Uma semana depois ela foi presa na Filadélfia e levada de volta para a cidade de Nova Iorque para julgamento, processado por “incitar insurreição”. Durante a viagem de trem, Jacobs ofereceu-se para retirar a acusação contra ela se Emma lhe passasse informações sobre outros libertários da região. Ela responderia a esta proposta atirando um copo de água gelada em sua cara. Enquanto esperava o julgamento, Goldman foi visitada por Nellie Bly, uma repórter do periódico New York World. Ela passou duas horas falando com Goldman, e escreveu um artigo positivo sobre a mulher que descrevia como uma “Joana D’Arc moderna”.

Ilustração da prisão da ilha Blackwell em 1853 onde posteriormente em 1893 Emma Goldman esteve encarcerada.

Apesar da publicidade positiva, o juri foi persuadido pelo testemunho de Jacob e atemorizado pela perspectiva política de Goldman. O delegado distrital questionou Goldman sobre seu anarquismo, bem como sobre seu ateísmo; o juiz tratou-a como uma “mulher perigosa”.Ela foi sentenciada a um ano de prisão na penitenciária da ilha Blackwell (a atual Ilha Roosevelt). Em seu confinamento ela sofreu um ataque de reumatismo e foi mandada para enfermaria; lá ela se tornou amiga de um médico visitante e começou a estudar medicina. Ela também leu dezenas de livros, incluindo as obras de ativistas-escritores estadunidenses Ralph Waldo Emerson e Henry David Thoreau; do novelista Nathaniel Hawthorne; do poeta Walt Whitman, e do filósofo John Stuart Mill. Quando ela foi solta depois de dez meses, uma multidão barulhenta de aproximadamente três mil pessoas foi saudá-la no Teatro Thalia, na cidade de Nova Iorque. em pouco tempo passou a receber convites para dar entrevistas e conferências.

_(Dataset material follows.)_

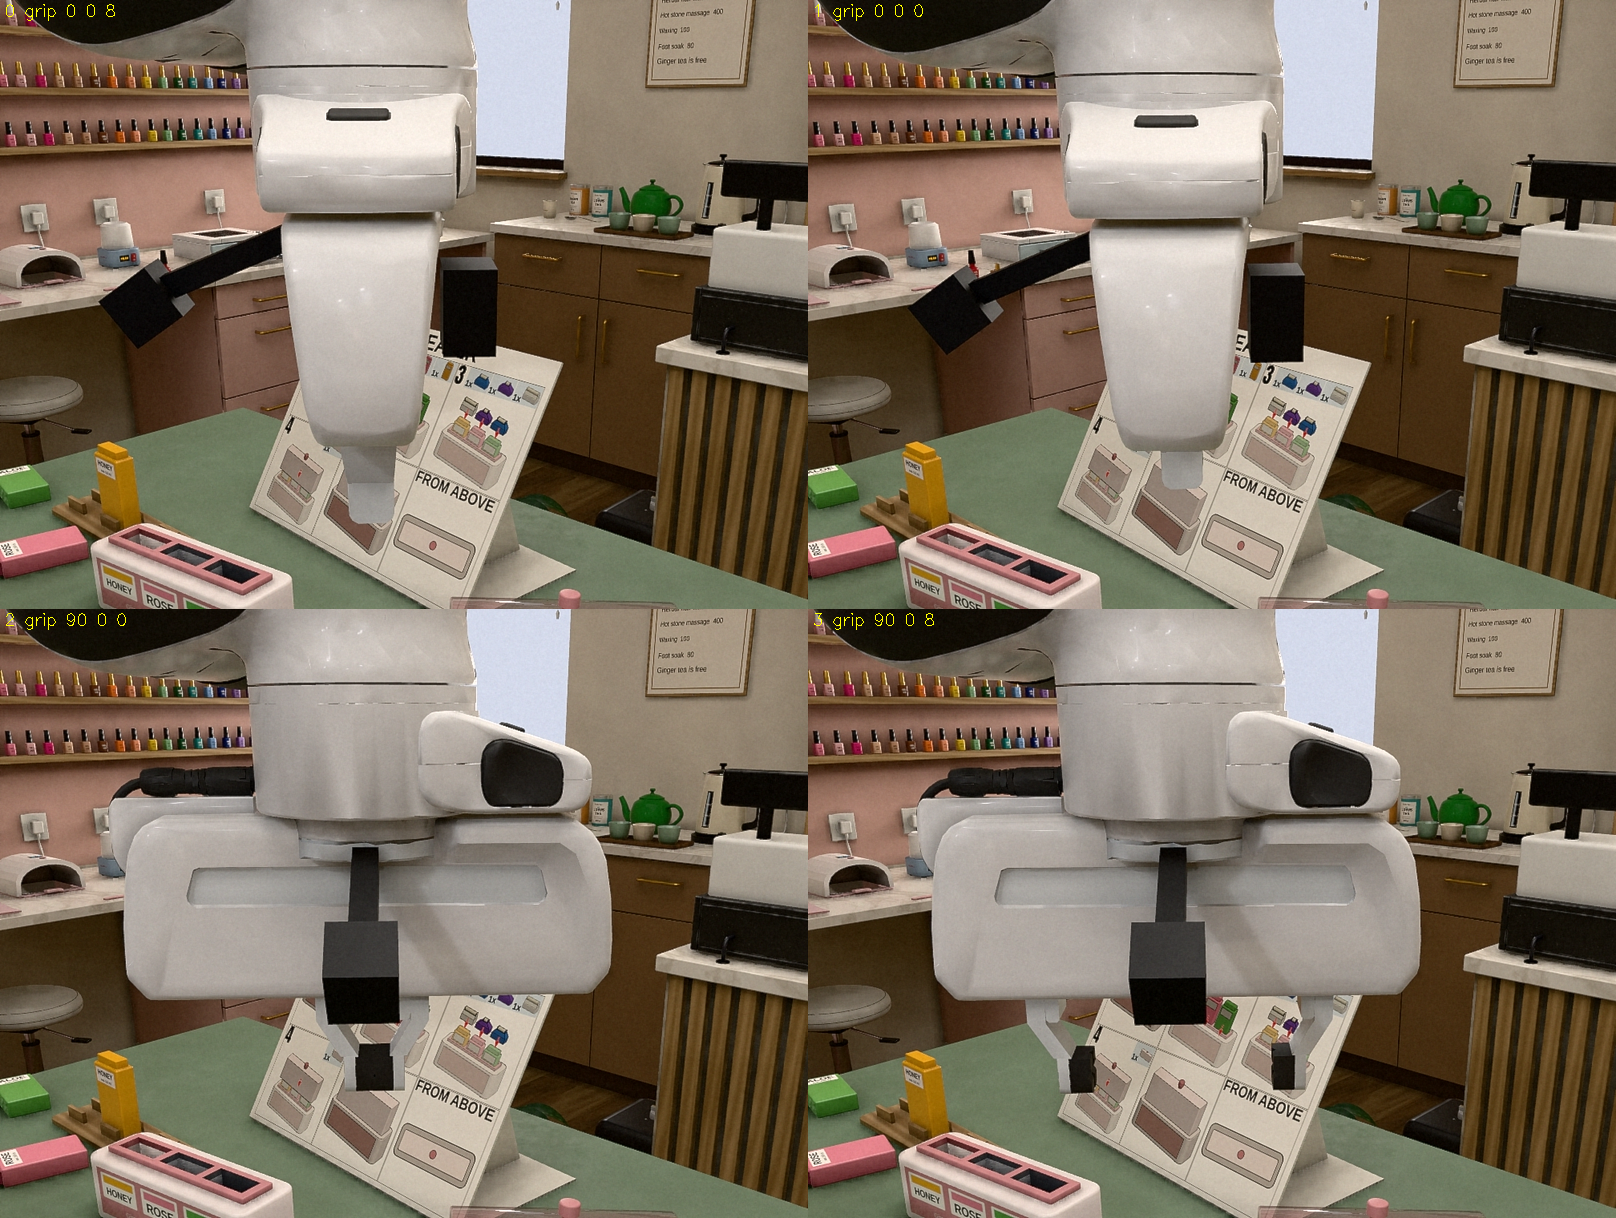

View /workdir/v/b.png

Para conseguir dinheiro, Emma decidiu se dedicar a profissão de enfermeira para a qual havia começado a estudar na prisão. Porém a especialização neste campo pela qual optou, chamada à época de matronaria (englobando noções de obstetrícia, ginecologia e massagem) não existia nas escolas de enfermagem dos Estados Unidos. Foi com o objetivo de ampliar sua formação, mas também de realizar conferências e leituras públicas nas cidades de Londres, Glasgow e Edimburgo, ela viajou de navio para a Europa. Lá teve contato com outros anarquistas notáveis como Errico Malatesta, Louise Michel, e Piotr Kropotkin. Em Viena recebeu dois certificados e os colocou em uso imediatamente após seu retorno aos Estados Unidos. Alternando entre seu ativismo e a matronaria, ela fez sua primeira viagem atravessando o país na qualidade de oradora libertária. Em novembro de 1899 Emma retornou à Europa onde encontrou o anarquista Hippolyte Havel, com quem iniciou um relacionamento. Juntos eles foram para França e auxiliaram na organização do Congresso Anarquista Internacional de Paris.

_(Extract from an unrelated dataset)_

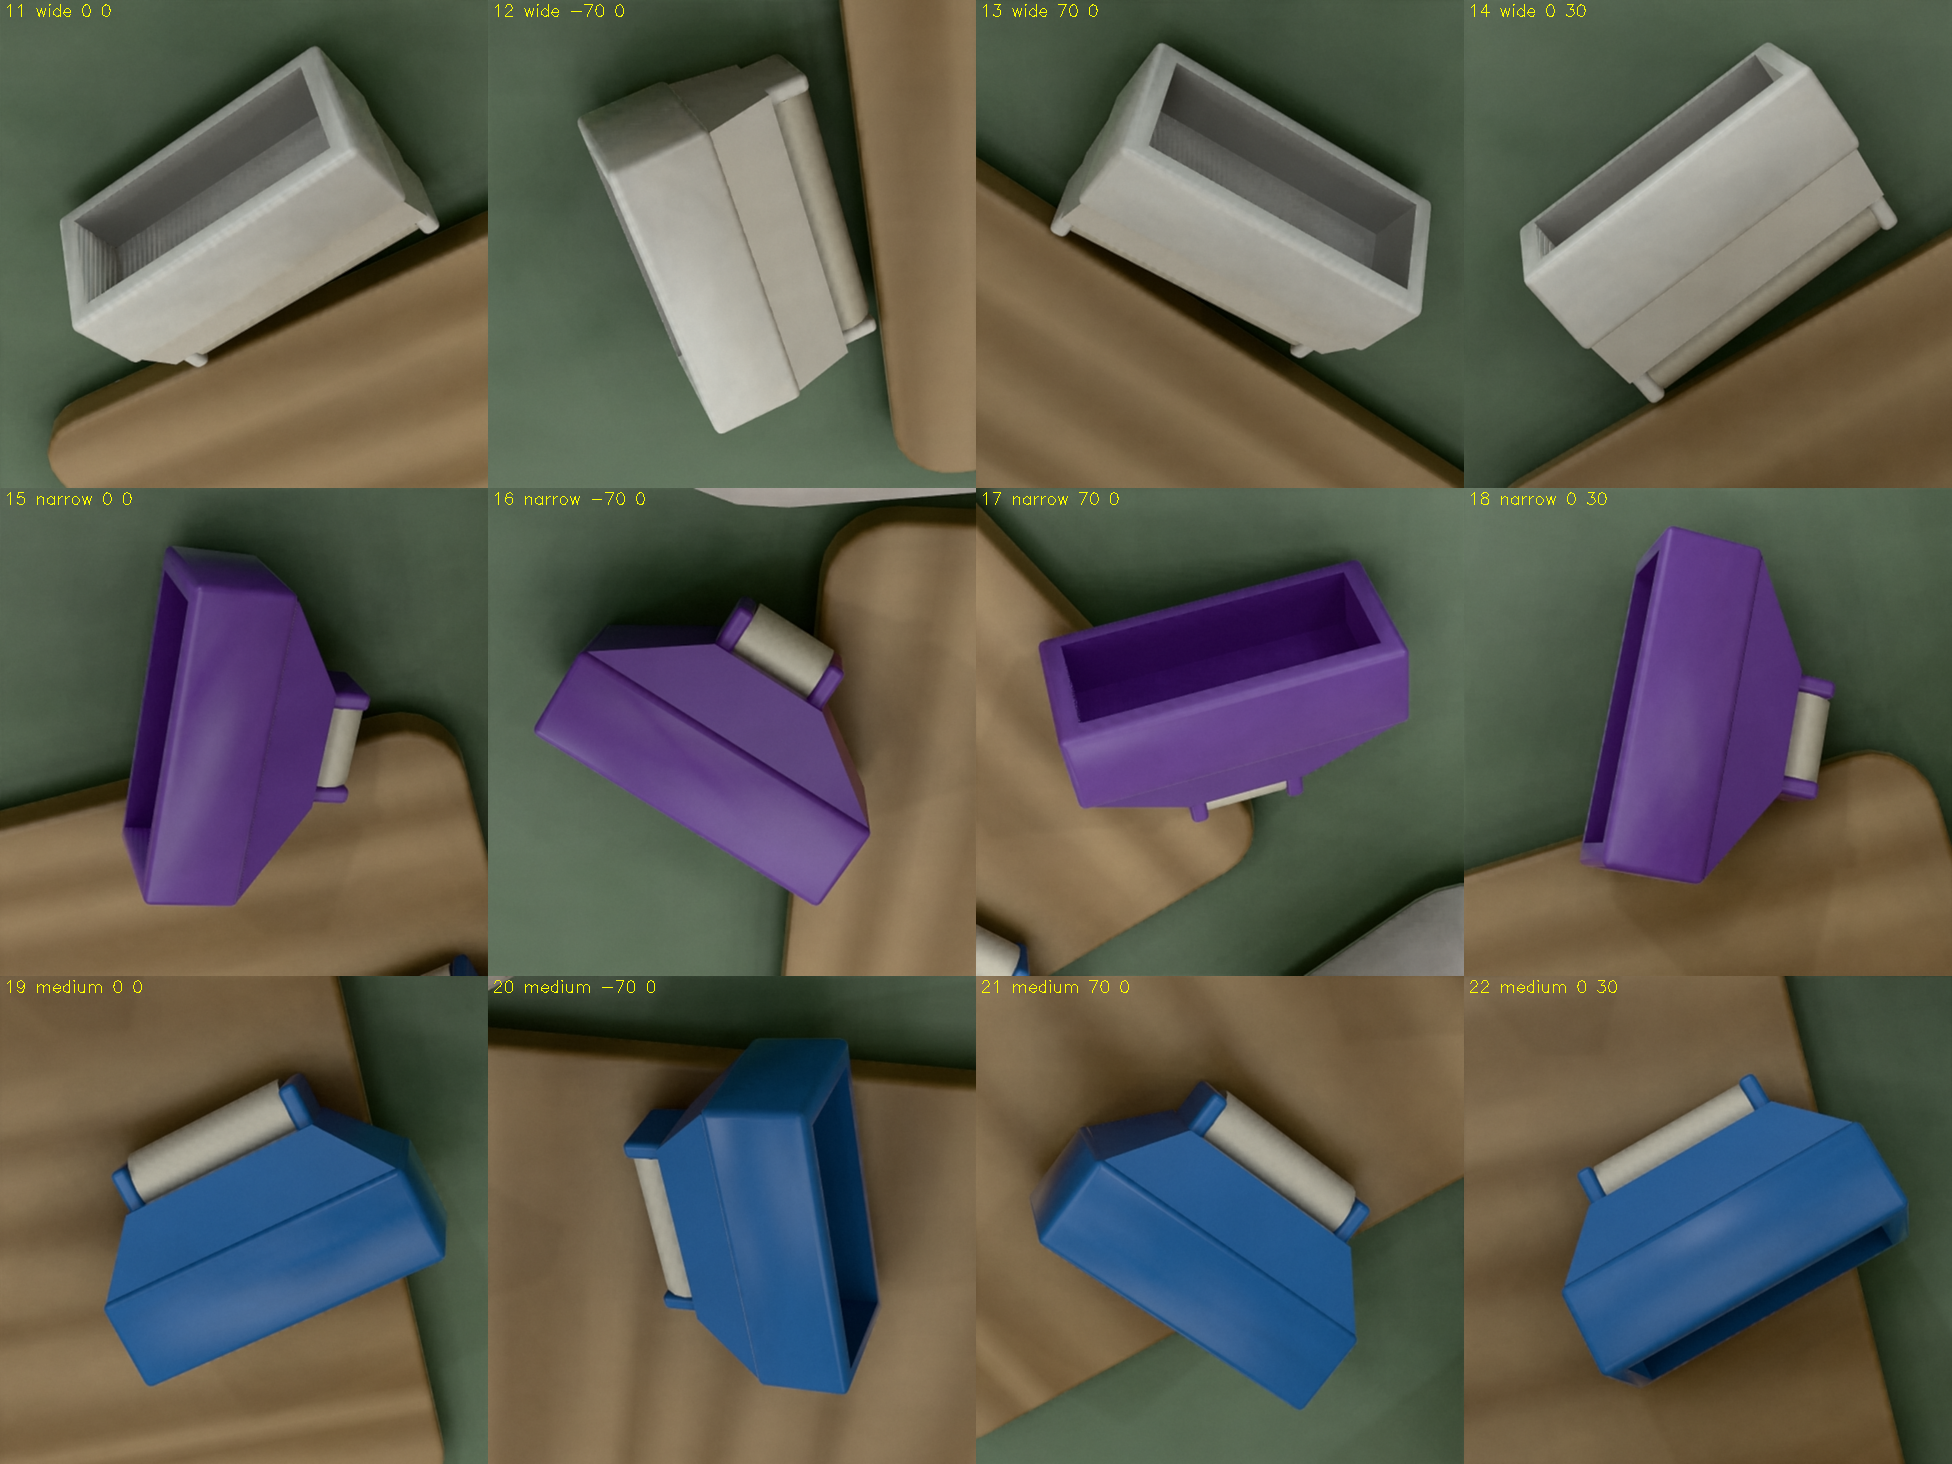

A revista Mother Earth de Emma Goldman tornou-se um importante ponto de referência para ativistas libertários, poetas, literatos e livre pensadores por todo os Estados Unidos.

Após a execução de Czolgosz, Goldman se isolou do mundo. Escanteada por seus companheiros anarquistas, demonizada pela imprensa, e separada de seu amor, ela se retraiu ao anonimato e à enfermagem. “Era mordaz e difícil de encarar a vida novamente,” ela escreveu mais tarde. Utilizando o nome de E. G. Smith, ela desapareceu da vida pública e tomou para si uma série de empregos na qualidade de enfermeira. Quando o congresso estadunidense passou o Ato de Exclusão Anarquista, no entanto, uma nova onda de ativismo se soergueu para fazer oposição a ele, levando Goldman de volta ao interior do movimento. Uma coalizão de pessoas e organizações no âmbito dos movimentos progressistas se formou para opor-se a lei que claramente violaria as liberdades pessoais, entre estas a liberdade de expressão. Uma vez mais Goldman assumira o papel de oradora e tinha como ouvinte toda a nação.

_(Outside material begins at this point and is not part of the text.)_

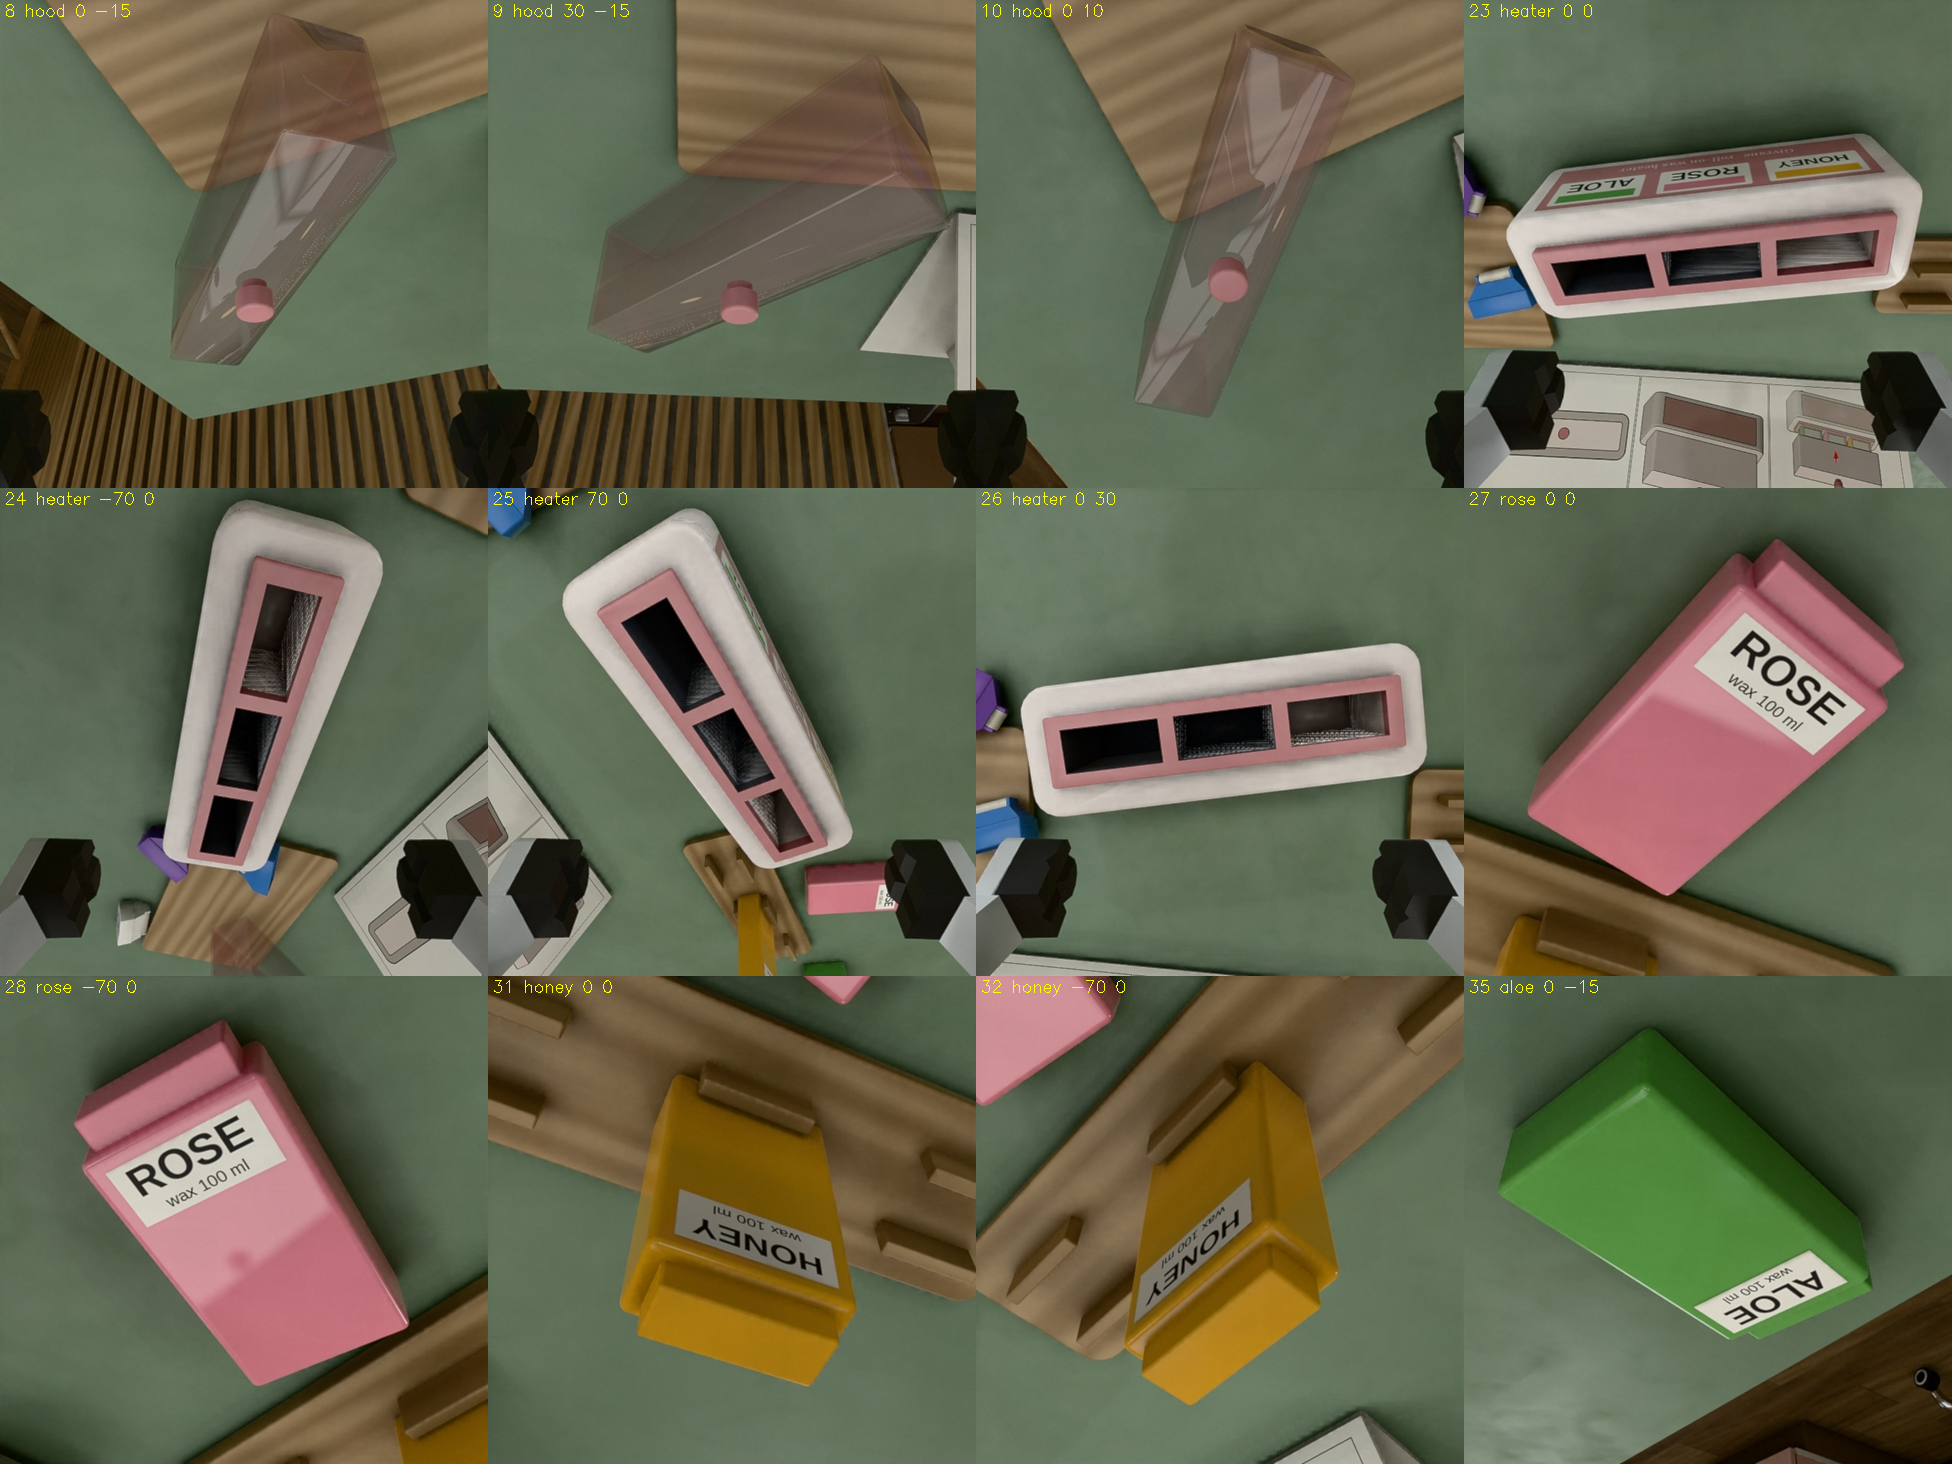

Quando um anarquista inglês chamado John Turner foi preso com base no Ato de Exclusão Anarquista e ameaçado com deportação, Goldman juntou forças com a Liga da Liberdade de Expressão e partiu em sua causa. A liga passou a levantar fundos para ajudar Clarence Darrow e Edgar Lee Masters, que assumiram o caso de Turner na Suprema Corte dos Estados Unidos. Quando Turner e a Liga perderam, Goldman considerou o fato uma vitória da propaganda. Ela havia retornado para o ativismo libertário, mas este esforço exigia bastante dela. “Eu nunca me senti tão cansada,” ela escreveu para Berkman. “Temo que eu esteja para sempre condenada a permanecer uma propriedade pública e que minha vida seja gasta inteiramente para cuidar das vidas de outros.”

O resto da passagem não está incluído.